A pesar de que está comprobado científicamente que esta población es menos vulnerable, se deben tomar medidas preventivas y no bajar la guardia ante un virus que sigue siendo muy cambiante

Ante el avance de la cepa brasileña en Venezuela, el gobierno de Maduro decretó dos semanas de cuarentena radical, incluyendo la Semana Santa. De igual manera, se ha visto una relajación por parte de la población, y medidas polémicas que para muchos han llevado a que luego de un año estemos prácticamente en el mismo sitio.

Sin embargo, ya se habla del plan de vacunación, que aunque en Venezuela no esté muy claro, representa una luz al final del túnel dentro de una pandemia que sigue colocando en jaque a toda la humanidad.

Otro de los temas importantes, y en donde se ha visto mucha relajación es en los niños, los padres deben seguir protegiéndolos, pues a pesar de que está comprobado que son menos vulnerabes, se ha visto un leve incremento en casos complicados en los menores.

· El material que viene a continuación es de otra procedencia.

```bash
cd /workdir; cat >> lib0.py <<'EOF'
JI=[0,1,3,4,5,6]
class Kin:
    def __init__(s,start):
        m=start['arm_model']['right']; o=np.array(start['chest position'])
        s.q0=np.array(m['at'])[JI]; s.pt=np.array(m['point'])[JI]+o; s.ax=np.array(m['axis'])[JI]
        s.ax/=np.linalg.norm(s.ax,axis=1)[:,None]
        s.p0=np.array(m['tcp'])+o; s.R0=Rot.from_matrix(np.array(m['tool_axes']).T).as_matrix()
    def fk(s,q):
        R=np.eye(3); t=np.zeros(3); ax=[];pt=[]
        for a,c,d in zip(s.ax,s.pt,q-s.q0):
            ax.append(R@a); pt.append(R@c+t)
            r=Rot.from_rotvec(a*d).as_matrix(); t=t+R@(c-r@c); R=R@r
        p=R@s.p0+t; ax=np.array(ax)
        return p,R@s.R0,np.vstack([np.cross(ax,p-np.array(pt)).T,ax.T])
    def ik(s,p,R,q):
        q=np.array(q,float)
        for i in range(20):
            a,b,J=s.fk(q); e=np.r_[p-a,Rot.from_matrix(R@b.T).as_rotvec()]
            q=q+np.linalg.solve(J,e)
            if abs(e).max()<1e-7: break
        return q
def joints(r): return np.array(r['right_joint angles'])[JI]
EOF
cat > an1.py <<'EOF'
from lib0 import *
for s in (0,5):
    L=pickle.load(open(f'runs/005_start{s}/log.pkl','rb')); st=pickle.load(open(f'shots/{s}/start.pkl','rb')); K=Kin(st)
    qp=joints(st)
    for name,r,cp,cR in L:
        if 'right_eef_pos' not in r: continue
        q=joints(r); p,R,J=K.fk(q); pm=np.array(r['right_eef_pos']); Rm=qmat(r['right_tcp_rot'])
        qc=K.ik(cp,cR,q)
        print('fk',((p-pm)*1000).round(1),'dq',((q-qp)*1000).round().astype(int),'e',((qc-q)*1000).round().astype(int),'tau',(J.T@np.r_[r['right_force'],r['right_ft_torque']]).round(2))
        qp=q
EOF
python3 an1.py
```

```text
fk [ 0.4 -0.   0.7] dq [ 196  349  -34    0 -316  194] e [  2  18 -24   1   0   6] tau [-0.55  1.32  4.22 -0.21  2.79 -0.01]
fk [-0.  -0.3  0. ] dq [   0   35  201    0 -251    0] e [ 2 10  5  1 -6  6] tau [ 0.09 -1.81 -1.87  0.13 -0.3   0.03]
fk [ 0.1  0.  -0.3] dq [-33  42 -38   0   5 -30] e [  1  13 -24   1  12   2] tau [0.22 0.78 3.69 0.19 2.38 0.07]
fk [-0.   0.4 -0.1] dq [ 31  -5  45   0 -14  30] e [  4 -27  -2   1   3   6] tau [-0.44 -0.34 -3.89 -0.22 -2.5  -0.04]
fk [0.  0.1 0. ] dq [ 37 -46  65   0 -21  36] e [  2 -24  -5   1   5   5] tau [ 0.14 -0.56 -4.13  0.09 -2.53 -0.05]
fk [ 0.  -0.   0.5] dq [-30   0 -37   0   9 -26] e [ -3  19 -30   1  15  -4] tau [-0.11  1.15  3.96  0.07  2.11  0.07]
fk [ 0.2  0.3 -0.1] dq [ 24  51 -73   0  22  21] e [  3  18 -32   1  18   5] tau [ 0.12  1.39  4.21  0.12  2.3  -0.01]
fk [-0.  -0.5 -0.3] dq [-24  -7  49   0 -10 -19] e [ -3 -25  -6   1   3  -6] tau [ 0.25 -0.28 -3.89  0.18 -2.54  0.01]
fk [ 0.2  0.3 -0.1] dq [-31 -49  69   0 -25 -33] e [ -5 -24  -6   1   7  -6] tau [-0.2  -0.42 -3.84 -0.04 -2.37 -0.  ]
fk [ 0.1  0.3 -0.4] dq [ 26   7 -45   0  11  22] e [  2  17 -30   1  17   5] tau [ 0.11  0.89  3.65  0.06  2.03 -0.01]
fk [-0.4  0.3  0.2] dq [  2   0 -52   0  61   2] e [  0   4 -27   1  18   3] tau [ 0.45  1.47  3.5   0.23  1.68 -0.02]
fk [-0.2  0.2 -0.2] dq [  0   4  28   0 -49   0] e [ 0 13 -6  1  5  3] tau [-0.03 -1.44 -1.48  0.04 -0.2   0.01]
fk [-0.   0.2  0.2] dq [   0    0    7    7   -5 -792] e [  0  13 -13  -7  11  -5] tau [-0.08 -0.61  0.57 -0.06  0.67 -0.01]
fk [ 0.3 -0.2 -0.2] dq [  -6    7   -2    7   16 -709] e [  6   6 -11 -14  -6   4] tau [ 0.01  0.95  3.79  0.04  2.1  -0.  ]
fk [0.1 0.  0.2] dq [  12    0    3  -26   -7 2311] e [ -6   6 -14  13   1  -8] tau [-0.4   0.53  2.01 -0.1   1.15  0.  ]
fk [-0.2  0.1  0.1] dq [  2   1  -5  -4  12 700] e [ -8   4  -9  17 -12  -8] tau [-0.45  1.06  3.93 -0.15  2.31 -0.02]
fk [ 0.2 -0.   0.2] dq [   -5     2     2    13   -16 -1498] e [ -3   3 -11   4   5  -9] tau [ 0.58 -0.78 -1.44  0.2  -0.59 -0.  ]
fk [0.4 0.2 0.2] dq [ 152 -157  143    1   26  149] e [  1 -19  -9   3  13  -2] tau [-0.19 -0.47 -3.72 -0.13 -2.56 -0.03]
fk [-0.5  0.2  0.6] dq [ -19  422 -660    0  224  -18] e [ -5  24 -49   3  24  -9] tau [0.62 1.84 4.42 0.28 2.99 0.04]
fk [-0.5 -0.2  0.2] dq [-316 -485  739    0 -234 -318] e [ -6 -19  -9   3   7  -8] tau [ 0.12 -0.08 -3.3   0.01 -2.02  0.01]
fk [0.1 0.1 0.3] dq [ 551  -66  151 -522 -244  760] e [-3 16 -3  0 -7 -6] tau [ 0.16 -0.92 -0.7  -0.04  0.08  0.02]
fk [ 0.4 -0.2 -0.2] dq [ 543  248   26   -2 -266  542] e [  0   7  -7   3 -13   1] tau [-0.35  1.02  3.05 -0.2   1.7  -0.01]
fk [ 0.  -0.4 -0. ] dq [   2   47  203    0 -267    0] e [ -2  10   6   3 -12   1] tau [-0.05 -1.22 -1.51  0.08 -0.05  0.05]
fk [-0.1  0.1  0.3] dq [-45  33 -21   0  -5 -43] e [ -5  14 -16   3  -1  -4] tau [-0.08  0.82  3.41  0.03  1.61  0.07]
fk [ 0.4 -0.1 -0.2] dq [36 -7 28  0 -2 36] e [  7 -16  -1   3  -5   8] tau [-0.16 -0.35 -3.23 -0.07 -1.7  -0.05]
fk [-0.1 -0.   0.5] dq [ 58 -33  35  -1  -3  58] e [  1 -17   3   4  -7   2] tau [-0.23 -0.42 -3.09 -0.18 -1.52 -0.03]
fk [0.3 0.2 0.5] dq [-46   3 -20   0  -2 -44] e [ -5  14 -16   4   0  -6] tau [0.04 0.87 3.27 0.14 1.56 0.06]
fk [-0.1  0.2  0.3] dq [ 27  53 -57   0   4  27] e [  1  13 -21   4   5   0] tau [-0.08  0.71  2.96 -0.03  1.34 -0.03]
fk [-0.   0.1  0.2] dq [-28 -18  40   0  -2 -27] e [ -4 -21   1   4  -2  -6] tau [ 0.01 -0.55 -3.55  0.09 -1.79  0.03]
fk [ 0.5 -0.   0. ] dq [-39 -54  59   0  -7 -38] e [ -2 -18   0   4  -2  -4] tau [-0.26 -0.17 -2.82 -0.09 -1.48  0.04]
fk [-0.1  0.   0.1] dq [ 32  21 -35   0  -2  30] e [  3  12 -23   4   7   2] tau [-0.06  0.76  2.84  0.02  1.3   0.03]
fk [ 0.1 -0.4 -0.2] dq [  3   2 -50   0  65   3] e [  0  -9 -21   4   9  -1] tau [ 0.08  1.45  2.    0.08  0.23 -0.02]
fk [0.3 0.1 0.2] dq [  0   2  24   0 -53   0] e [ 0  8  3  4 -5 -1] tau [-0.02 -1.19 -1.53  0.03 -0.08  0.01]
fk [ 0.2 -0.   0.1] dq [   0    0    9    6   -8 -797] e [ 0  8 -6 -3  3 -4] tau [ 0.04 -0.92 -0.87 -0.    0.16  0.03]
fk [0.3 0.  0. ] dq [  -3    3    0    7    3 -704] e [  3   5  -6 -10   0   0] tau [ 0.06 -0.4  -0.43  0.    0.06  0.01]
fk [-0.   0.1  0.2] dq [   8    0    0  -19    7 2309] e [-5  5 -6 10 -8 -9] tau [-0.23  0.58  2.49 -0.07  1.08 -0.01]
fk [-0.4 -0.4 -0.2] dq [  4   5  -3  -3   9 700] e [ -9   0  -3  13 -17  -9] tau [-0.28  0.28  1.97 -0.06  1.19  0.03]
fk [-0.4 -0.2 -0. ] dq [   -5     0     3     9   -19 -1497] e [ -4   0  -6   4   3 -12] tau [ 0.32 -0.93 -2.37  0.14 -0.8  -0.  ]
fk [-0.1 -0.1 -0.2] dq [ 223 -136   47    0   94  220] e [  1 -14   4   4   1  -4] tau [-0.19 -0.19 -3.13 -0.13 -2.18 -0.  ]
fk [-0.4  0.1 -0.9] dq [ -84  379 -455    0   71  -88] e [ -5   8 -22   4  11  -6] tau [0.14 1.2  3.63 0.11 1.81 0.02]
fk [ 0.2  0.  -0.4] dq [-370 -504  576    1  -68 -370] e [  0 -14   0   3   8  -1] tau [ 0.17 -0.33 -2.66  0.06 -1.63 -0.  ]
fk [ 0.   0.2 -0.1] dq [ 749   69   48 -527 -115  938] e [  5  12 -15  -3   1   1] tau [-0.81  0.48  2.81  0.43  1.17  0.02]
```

Para conversar sobre este tema y tener claro como afrontar y prevenir el COVID-19 en la población infantil, Contrapunto conversó con el pediatra puericultor, Joao Do Nascimento, quien ha estado enfrentando esta pandemia desde la línea de batalla que le corresponde.

Al principio de la pandemia nos cuenta el doctor Do Nascimento, se creía que el COVID-19 no afectaba a los niños, sin embargo, con el pasar del tiempo, se comprobó que no era cierto y que a pesar de ser en menor cantidad, el contagio existe.

Según cifras de la OMS, el 2,2 % de los casos corresponden a población pediátrica, una cifra pequeña que quizás no genera alarma pero que se encuentra latente: “Los niños mayores de 10 años ya pueden contagiar el virus igual que el adulto, la sintomatología de nuestros pacientes pediátricos es muy poco específica, como alguna afección respiratoria común y hay otros síntomas que no son tan frecuentes”, afirmó.

Ante esto, Do Nascimento recomienda a los padres tomar todas las medidas necesarias de bioseguridad recomendadas por la OMS para proteger a los niños y evitar el contagio: “Se dice que el 15 % de los pacientes pediátricos con COVID-19 son asintomáticos, sin embargo pueden transmitir la enfermedad”.

Ante este escenario, enfatiza la importancia de mantener la guardia en alto y evitar la relajación para evitar que se propaguen los casos entre los niños y de igual manera para la población adulta, manteniendo el valor de responsabilidad paterna.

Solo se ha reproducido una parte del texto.